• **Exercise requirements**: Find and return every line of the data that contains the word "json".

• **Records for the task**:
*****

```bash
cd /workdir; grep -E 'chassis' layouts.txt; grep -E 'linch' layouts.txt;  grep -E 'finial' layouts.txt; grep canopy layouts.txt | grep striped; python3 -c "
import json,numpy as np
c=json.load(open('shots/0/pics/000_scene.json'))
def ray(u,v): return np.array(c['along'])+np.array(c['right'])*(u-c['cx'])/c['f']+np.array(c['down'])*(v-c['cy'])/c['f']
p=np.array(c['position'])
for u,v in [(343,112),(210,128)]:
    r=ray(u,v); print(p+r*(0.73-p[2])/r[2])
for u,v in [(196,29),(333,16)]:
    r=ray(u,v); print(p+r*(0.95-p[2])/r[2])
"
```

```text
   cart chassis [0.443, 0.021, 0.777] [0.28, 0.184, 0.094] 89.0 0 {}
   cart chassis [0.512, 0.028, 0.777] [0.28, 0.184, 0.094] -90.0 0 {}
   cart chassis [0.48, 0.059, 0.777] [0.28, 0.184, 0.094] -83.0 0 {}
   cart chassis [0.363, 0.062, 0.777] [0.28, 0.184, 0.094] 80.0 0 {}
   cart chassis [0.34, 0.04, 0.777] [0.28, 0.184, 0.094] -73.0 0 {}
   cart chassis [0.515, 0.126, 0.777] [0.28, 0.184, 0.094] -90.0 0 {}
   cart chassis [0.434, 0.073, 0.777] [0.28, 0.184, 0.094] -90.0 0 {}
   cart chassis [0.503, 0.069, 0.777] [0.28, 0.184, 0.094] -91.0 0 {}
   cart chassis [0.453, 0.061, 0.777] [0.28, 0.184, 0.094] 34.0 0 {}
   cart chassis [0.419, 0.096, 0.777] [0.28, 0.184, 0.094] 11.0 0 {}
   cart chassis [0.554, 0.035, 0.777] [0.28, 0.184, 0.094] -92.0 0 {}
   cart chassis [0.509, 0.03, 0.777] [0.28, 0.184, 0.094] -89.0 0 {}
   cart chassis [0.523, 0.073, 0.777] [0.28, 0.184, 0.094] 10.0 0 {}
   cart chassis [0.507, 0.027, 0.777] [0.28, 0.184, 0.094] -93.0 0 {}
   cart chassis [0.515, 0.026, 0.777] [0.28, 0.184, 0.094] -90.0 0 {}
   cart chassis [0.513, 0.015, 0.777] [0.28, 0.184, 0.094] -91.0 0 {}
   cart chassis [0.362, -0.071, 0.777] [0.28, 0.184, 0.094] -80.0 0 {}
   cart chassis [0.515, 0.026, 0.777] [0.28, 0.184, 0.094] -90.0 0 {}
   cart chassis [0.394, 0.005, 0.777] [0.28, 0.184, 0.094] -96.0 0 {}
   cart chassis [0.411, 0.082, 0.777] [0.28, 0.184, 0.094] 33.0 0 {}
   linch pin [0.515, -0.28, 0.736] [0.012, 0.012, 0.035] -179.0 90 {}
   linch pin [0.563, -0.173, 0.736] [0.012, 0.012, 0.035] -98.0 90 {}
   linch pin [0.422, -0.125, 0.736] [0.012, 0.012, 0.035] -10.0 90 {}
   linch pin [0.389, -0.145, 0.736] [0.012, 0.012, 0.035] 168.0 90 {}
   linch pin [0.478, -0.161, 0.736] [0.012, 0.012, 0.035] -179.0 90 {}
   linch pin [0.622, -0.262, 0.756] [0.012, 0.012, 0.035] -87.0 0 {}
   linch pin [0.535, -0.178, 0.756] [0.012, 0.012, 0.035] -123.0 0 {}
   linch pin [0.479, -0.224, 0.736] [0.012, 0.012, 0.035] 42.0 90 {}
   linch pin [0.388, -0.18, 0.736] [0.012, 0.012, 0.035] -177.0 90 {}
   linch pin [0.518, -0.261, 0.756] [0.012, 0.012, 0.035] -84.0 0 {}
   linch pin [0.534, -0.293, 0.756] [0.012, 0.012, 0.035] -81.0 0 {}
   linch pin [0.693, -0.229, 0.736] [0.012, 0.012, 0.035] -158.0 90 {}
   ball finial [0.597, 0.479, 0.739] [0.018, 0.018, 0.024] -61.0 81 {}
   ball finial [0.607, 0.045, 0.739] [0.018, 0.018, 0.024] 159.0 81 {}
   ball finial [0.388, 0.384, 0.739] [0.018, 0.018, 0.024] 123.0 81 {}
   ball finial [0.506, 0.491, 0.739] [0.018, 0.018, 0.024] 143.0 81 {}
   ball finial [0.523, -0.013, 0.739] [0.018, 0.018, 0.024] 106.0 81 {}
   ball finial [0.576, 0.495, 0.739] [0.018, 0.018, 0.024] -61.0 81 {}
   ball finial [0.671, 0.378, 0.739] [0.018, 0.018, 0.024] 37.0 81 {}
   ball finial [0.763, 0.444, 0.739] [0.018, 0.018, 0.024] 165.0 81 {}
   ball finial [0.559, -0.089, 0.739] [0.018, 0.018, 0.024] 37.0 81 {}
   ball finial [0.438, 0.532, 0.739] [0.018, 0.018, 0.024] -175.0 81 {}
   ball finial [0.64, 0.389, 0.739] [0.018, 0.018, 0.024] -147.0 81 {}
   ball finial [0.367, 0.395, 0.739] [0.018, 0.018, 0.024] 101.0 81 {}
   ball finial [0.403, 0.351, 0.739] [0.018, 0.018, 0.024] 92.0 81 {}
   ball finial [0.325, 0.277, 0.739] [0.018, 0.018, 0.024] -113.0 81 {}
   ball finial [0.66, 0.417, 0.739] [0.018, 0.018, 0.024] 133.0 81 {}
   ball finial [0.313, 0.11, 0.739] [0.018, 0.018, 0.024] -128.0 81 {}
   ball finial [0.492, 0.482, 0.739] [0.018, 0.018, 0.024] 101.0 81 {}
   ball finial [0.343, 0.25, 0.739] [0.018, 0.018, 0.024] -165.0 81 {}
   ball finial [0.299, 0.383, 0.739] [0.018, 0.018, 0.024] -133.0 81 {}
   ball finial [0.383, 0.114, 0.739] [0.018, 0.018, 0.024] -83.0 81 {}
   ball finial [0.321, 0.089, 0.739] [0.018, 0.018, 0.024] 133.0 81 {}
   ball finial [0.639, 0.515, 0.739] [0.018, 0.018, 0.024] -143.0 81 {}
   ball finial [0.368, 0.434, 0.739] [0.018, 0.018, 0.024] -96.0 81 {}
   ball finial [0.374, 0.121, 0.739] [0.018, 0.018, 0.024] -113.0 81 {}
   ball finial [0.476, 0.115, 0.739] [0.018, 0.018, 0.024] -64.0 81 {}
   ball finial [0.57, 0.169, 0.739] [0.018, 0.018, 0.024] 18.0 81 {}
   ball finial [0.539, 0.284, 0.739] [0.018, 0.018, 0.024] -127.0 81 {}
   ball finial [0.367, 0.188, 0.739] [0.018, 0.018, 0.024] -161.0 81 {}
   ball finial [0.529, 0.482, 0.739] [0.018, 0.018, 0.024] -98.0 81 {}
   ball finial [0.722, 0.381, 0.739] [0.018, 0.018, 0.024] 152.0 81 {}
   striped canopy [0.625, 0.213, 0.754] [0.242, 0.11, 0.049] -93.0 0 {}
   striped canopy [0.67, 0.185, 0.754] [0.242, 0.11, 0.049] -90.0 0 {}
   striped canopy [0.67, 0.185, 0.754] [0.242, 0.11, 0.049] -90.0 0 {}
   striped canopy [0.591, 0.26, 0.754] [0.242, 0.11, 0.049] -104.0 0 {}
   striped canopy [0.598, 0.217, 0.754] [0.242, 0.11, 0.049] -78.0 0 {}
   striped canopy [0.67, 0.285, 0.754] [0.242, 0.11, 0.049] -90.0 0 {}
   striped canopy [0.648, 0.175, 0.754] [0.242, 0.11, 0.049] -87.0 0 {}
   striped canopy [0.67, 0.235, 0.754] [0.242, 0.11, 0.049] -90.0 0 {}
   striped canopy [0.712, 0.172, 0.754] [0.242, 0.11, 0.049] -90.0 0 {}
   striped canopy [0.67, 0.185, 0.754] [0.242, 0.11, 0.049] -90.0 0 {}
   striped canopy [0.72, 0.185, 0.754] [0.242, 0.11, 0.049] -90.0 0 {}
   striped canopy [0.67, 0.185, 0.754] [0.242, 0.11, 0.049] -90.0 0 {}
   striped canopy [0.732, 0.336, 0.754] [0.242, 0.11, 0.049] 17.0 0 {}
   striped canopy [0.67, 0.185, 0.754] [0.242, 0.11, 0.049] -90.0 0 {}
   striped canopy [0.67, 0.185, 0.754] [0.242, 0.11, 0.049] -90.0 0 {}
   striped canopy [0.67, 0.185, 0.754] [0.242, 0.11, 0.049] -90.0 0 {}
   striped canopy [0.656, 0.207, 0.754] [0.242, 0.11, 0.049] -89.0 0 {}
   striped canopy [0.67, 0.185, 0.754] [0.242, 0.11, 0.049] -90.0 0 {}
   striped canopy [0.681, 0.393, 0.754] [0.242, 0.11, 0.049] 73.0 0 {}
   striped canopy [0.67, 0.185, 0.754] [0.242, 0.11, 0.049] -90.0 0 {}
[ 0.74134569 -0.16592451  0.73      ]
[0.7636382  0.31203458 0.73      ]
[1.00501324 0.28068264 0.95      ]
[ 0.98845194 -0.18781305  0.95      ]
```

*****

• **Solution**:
import json,numpy as np
c=json.load(open('shots/0/pics/000_scene.json'))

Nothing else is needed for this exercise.